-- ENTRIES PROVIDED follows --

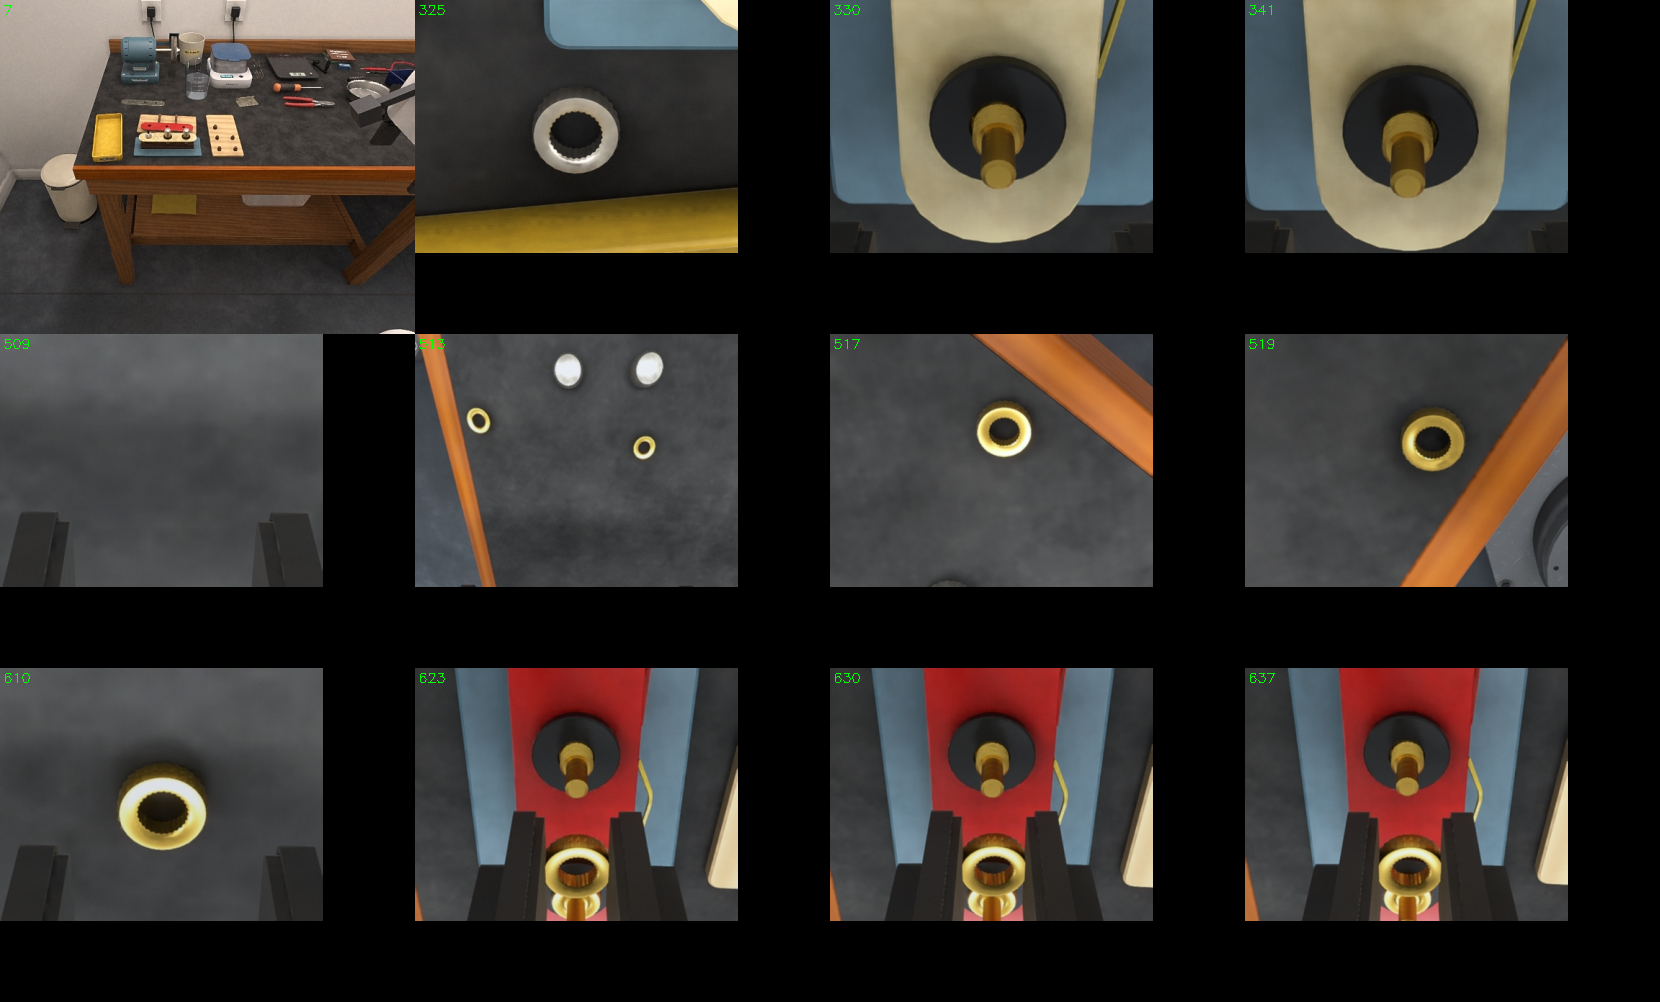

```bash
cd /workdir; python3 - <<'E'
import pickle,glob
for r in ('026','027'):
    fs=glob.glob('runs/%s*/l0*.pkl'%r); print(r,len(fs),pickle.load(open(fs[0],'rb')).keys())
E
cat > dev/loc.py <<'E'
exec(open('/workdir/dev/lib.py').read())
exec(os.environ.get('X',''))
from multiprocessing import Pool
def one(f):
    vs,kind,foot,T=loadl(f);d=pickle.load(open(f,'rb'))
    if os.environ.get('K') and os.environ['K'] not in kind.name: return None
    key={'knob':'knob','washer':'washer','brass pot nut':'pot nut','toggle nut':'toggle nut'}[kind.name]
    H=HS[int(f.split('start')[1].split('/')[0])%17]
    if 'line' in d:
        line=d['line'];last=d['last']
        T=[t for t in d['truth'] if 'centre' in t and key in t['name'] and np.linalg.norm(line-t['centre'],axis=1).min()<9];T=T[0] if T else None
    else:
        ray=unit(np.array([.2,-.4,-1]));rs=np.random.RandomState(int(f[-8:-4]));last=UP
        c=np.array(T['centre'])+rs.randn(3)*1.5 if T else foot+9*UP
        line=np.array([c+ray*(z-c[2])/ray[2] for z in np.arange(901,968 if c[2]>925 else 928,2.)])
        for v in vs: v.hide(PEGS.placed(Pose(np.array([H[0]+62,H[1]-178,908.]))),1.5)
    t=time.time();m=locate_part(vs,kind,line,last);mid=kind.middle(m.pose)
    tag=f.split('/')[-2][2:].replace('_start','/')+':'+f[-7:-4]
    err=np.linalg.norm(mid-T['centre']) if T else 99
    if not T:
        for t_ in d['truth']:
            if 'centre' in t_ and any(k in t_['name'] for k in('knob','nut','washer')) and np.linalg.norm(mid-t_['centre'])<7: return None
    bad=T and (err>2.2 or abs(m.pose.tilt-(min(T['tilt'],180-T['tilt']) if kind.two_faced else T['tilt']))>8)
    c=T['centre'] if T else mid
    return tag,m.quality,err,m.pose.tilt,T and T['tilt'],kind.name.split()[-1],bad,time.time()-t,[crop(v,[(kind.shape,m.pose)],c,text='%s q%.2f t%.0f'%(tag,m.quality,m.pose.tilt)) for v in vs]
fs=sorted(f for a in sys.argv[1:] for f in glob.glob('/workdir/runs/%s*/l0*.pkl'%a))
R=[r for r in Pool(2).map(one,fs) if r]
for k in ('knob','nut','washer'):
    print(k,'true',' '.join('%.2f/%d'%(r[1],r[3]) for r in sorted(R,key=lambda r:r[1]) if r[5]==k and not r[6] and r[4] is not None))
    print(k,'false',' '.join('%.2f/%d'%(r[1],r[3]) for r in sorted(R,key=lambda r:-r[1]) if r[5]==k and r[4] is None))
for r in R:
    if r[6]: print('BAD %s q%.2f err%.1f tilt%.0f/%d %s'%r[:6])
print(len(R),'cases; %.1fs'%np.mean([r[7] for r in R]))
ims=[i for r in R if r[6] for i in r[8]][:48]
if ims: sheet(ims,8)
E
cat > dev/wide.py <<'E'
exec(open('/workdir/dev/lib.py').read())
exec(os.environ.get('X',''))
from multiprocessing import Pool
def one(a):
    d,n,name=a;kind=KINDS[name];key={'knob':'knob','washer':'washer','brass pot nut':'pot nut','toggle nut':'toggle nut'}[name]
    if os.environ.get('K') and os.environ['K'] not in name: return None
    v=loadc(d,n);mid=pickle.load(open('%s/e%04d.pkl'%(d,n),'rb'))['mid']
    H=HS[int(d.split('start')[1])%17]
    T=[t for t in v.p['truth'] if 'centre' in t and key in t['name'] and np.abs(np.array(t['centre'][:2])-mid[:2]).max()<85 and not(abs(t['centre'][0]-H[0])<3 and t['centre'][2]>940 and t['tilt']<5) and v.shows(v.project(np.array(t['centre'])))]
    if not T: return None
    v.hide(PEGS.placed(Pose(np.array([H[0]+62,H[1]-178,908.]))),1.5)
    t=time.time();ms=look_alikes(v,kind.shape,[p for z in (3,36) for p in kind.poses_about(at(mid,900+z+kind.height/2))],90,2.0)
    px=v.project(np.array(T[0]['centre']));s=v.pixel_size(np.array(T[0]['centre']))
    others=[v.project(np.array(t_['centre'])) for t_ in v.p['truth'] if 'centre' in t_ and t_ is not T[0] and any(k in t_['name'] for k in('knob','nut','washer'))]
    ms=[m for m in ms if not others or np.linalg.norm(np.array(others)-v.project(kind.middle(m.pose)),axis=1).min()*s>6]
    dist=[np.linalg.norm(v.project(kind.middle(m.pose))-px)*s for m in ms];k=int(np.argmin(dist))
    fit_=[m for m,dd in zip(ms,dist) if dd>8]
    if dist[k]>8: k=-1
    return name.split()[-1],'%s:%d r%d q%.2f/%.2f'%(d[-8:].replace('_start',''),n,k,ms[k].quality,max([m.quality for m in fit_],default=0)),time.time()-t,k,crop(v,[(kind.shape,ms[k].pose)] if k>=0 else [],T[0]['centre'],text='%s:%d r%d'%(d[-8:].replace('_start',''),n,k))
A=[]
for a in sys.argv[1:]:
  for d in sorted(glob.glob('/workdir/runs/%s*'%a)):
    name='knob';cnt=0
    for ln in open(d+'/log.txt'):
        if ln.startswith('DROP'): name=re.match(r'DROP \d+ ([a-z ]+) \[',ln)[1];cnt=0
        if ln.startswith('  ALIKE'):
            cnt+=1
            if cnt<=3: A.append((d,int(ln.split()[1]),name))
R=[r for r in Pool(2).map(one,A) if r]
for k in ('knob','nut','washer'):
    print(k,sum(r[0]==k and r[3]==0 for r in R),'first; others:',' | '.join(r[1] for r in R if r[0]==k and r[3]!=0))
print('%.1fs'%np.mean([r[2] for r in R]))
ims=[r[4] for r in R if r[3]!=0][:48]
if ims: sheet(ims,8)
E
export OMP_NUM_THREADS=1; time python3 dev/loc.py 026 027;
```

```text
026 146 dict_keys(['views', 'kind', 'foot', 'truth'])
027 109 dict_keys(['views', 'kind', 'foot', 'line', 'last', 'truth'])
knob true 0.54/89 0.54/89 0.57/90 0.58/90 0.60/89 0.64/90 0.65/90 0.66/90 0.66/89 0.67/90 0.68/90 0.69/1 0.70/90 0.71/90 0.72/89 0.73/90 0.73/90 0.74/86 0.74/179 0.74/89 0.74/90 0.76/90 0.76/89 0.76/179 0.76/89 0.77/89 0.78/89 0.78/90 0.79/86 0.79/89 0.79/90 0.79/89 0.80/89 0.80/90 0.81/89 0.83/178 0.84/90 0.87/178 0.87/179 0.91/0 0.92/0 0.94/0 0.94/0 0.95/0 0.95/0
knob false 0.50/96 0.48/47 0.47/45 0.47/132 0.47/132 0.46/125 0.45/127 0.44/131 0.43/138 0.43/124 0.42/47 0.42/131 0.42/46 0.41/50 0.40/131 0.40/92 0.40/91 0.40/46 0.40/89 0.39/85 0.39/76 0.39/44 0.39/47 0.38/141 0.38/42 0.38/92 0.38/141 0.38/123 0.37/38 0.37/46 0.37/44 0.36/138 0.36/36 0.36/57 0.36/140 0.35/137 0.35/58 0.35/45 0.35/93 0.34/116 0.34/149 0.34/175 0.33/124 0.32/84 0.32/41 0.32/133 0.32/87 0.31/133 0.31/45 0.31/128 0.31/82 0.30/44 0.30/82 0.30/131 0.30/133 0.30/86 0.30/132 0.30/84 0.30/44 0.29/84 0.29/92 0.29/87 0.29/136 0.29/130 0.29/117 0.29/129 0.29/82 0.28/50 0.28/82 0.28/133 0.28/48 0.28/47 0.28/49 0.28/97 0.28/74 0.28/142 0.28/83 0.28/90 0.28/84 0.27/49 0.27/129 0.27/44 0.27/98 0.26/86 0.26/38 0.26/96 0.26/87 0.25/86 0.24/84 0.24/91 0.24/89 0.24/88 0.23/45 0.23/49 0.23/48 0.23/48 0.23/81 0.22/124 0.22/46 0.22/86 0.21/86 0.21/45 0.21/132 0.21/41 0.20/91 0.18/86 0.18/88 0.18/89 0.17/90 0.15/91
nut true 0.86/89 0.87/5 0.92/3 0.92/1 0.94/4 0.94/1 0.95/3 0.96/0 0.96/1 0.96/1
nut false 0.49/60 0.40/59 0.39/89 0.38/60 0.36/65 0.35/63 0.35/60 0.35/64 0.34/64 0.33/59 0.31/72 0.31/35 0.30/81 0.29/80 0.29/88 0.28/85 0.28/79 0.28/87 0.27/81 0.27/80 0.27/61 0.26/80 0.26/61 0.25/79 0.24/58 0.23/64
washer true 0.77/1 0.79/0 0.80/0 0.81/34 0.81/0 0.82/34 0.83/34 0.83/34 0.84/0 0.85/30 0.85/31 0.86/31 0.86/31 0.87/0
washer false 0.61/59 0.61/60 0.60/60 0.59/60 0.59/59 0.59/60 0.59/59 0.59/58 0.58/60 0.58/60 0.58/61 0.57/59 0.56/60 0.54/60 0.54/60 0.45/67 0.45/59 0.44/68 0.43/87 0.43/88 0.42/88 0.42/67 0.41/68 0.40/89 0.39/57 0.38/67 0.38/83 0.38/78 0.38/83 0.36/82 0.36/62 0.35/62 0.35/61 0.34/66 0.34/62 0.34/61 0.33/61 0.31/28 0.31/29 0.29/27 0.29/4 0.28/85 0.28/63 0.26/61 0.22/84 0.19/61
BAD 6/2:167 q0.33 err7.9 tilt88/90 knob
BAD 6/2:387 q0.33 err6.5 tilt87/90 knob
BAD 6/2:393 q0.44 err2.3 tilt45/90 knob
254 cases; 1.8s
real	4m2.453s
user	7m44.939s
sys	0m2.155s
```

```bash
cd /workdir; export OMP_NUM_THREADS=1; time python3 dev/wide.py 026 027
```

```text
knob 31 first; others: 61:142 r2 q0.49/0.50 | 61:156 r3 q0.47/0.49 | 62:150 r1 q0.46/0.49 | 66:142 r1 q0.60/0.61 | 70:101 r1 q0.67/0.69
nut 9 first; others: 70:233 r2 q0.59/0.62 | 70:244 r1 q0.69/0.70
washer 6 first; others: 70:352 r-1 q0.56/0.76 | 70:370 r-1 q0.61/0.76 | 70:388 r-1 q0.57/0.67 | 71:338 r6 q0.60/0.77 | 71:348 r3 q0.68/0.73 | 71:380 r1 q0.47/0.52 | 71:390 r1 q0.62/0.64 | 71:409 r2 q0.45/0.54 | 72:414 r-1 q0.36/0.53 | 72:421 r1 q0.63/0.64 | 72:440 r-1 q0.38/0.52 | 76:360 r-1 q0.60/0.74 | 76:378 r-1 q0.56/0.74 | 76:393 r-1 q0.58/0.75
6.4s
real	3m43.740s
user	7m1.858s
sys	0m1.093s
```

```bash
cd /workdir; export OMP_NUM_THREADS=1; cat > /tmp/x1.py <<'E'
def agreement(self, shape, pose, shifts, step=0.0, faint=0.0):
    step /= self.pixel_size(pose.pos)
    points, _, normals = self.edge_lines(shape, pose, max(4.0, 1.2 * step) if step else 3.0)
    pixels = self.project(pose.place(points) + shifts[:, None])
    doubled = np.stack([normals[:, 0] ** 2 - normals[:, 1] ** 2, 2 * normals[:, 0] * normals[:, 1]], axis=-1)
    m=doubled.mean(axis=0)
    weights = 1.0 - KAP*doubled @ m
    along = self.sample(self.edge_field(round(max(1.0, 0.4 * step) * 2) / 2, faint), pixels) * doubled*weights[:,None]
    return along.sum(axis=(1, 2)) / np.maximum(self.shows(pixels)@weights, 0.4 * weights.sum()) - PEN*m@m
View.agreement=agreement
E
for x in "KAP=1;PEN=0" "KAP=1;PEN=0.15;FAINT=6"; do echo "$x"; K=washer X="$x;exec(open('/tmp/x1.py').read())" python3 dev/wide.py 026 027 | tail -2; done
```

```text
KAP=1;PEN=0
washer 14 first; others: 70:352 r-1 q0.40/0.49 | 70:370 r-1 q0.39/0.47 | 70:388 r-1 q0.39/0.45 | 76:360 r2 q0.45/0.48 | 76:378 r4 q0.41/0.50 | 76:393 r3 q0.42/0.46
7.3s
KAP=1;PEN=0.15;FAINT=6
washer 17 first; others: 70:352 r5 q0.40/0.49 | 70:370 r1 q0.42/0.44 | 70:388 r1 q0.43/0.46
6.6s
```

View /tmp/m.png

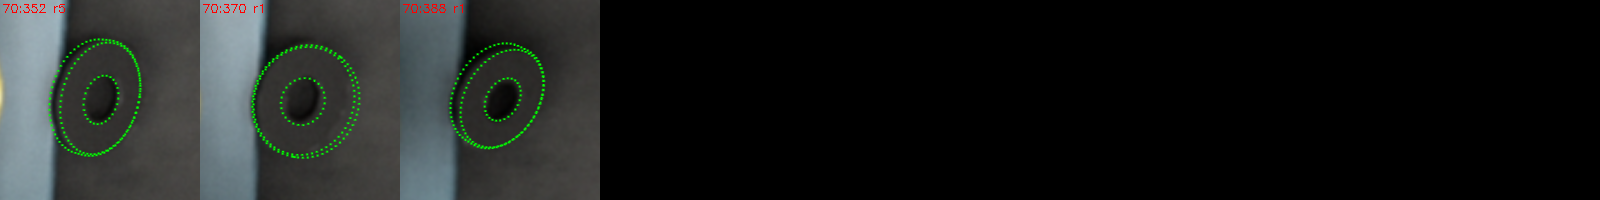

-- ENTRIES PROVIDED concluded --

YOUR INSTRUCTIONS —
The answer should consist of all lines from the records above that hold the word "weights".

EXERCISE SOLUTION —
    weights = 1.0 - KAP*doubled @ m
    along = self.sample(self.edge_field(round(max(1.0, 0.4 * step) * 2) / 2, faint), pixels) * doubled*weights[:,None]
    return along.sum(axis=(1, 2)) / np.maximum(self.shows(pixels)@weights, 0.4 * weights.sum()) - PEN*m@m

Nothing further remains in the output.